Long-Term Strategy Advice: Stick With Dividend-Paying Stocks

by Louis Navellier | November 17, 2013 9:00 am

In pondering possible topics for this week, I ran into an interesting chart from FactSet showing how dividend stocks have performed in the past 20 years relative to the shares of companies offering smaller dividends.

In the September 16, 2013 issue of Dividends Quarterly, FactSet divided S&P 500 dividend-paying companies into quartiles (ignoring all non-dividend-paying companies). Quartile 1 includes the group of S&P companies with the highest yields. This chart caught my eye, since dividend-paying stocks have been underperforming those that do not pay dividends since June 2012.

This chart helps put dividends in longer perspective by showing how much dividend-paying stocks have been outperforming since 2000. Going back 20 years, there were several periods of dividend-stock under-performance, the longest of which was the 3-year run-up to the March 2000 peak in NASDAQ.

The moral here is that “pigs can fly” for extended periods of time but, sooner or later, companies with stable and growing businesses—many of which pay dividends—will likely win over the long term.

All this data led me to ask this key question: What happened in June 2012 that caused dividend-paying companies to underperform non-dividend stocks since then?

Why did Dividend-Paying Stocks Underperform after Mid-2012?

On June 4, 2012, the S&P 500 made a low of 1266.74 at the end of a sharp bull market correction that started in May of that year. Despite some sharp but shallow corrections since then, the S&P 500 has been rallying for over 17 months, recently making new all-time highs.

Here’s another clue: The 10-year Treasury note yield hit what was at the time an all-time low of 1.44% on June 1, 2012. It then made another low in July 2012 at 1.39%. At last look, the 10-year note yield is 2.75% (on news of a much-stronger-than-expected October employment report). Naturally, as the 10-year Treasury yield has practically doubled since 2012, dividend stocks have been somewhat pressured.
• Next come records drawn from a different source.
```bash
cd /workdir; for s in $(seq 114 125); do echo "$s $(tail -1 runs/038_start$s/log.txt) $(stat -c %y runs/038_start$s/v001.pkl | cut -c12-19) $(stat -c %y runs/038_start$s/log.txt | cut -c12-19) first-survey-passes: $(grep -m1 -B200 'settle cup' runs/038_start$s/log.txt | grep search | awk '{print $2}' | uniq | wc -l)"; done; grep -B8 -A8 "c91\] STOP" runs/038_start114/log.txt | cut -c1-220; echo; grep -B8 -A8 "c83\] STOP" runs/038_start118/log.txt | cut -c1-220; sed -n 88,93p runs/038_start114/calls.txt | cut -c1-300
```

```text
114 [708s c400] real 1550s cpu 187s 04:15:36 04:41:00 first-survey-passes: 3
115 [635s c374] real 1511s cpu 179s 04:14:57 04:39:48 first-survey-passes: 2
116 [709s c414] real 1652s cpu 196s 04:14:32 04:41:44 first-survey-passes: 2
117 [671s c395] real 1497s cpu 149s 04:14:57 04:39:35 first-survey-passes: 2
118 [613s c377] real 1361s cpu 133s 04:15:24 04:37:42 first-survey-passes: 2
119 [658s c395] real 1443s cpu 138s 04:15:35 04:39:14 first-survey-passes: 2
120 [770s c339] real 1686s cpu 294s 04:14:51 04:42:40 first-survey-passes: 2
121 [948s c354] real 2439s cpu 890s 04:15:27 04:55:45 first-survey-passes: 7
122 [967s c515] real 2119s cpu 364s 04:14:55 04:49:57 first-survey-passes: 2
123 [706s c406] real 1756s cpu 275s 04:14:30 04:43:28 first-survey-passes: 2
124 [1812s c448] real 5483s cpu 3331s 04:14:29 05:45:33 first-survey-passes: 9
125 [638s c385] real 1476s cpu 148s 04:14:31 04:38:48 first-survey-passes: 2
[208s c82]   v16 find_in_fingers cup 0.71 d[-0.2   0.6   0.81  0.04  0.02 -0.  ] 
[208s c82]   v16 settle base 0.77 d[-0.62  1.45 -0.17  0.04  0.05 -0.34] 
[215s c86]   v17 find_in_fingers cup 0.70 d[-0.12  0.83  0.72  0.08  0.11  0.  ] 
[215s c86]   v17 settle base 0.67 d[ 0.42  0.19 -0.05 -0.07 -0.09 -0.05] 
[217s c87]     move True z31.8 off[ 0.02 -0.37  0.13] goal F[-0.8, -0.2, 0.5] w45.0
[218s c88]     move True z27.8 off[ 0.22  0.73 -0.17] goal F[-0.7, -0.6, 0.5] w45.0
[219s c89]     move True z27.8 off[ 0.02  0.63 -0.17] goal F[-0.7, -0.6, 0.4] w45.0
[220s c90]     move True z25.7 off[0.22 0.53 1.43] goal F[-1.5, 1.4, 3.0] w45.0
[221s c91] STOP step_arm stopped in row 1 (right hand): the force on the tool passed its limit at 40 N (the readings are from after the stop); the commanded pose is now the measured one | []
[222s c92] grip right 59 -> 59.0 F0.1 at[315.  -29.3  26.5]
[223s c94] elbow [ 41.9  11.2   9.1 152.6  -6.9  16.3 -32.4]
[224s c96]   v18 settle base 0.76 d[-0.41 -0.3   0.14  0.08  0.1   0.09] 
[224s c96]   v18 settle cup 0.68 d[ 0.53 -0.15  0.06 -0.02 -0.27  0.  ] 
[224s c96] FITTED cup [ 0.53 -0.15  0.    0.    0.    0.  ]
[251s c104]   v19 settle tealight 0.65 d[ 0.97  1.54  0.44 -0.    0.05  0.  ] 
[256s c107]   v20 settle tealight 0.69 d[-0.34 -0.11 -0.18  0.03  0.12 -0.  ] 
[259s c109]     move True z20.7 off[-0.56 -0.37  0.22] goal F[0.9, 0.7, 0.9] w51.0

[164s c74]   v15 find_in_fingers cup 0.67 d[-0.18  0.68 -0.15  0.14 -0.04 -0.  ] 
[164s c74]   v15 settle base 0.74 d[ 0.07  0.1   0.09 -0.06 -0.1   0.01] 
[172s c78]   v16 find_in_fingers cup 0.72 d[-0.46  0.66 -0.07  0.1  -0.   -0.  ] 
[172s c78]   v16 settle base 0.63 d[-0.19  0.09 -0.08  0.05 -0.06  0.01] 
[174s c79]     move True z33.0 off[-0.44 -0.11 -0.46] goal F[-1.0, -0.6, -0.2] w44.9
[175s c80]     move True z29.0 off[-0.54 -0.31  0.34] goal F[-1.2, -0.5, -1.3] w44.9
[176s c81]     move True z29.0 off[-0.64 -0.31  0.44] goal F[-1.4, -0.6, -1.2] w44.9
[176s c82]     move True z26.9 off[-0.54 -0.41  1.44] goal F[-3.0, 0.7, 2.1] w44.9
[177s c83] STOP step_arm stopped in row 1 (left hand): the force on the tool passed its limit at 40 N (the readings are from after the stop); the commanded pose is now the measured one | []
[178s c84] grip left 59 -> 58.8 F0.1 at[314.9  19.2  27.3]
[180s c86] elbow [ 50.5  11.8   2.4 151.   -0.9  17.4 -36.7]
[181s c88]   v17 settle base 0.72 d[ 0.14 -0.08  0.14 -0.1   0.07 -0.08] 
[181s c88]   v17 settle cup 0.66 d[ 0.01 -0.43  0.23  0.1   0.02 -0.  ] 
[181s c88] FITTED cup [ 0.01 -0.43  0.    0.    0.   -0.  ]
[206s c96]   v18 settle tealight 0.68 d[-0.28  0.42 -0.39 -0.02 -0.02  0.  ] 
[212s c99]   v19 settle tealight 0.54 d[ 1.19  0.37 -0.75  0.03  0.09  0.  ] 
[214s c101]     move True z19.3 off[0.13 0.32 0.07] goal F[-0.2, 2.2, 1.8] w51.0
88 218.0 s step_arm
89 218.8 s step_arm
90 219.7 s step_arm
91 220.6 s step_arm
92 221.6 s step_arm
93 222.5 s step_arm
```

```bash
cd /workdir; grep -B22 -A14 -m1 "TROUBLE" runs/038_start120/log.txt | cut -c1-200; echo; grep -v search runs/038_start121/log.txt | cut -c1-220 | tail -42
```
I am writing this not to predict an end to dividend stock under-performance at this precise moment, but to stress that such periods have come and gone over the past 20 years. Over that long stretch, dividend-paying stocks have clearly been “the place to be.” There has always been an “interest-rate sensitivity” issue, in which spiking interest rates pressure higher-yielding stocks while falling rates help them. But as the 10-year Treasury note stops coming under pressure from QE tapering expectations—exacerbated by a stronger-than-expected October jobs report—an end to dividend stock underperformance should ensue.

What’s Next for Treasury Bonds – and Dividends?

Theoretically, the 10-year note yield can rise substantially at some point in the future, but few have contemplated publicly that the 10-year note yield could fall and still make a fresh low below the 1.39% mark from 2012. I am not a technician, but I know an up-trend is defined by higher lows and higher highs and a down-trend is defined by lower lows and lower highs.

As things stand now, the 10-year Treasury note yield is still very much in a downtrend in a bull market for bond prices that began in 1981.

Inflation is low and falling, while the U.S. economy has again begun to de-leverage. Debt levels relative to GDP are declining again, which is historically consistent with subdued inflation or deflation.

I am convinced QE was an attempt to re-leverage the U.S. economy—to get everyone to borrow more money and spend it. So far, it has not succeeded in that goal. This means QE may continue under the new Fed Chairwoman, who is due to take office in February. In my opinion, without QE, deleveraging could bring deflation and Japanese-style interest rates. (For more on Bernanke’s inability to re-leverage the economy, see my MarketWatch article, “How to know if Bernanke failed.”)

I am not yet calling for a repetition of Japan, where 10-year yields still made a fresh all-time low in 2013 after everyone called the low in 2003, but I am simply noting that in a situation of ongoing deleveraging, interest rates and inflation can remain subdued for a long time. Looking for a bear market in bonds is something of a “lost cause,” despite sharp selloffs of the type we experienced last summer.

Even if bonds stage a rally from here—on renewed QE commitment from Yellen or further falling inflation or both—they have become a trading vehicle for fund managers. I believe buy-and-hold individual investors are still better off with dividend-paying stocks than timing low-yielding Treasury bonds.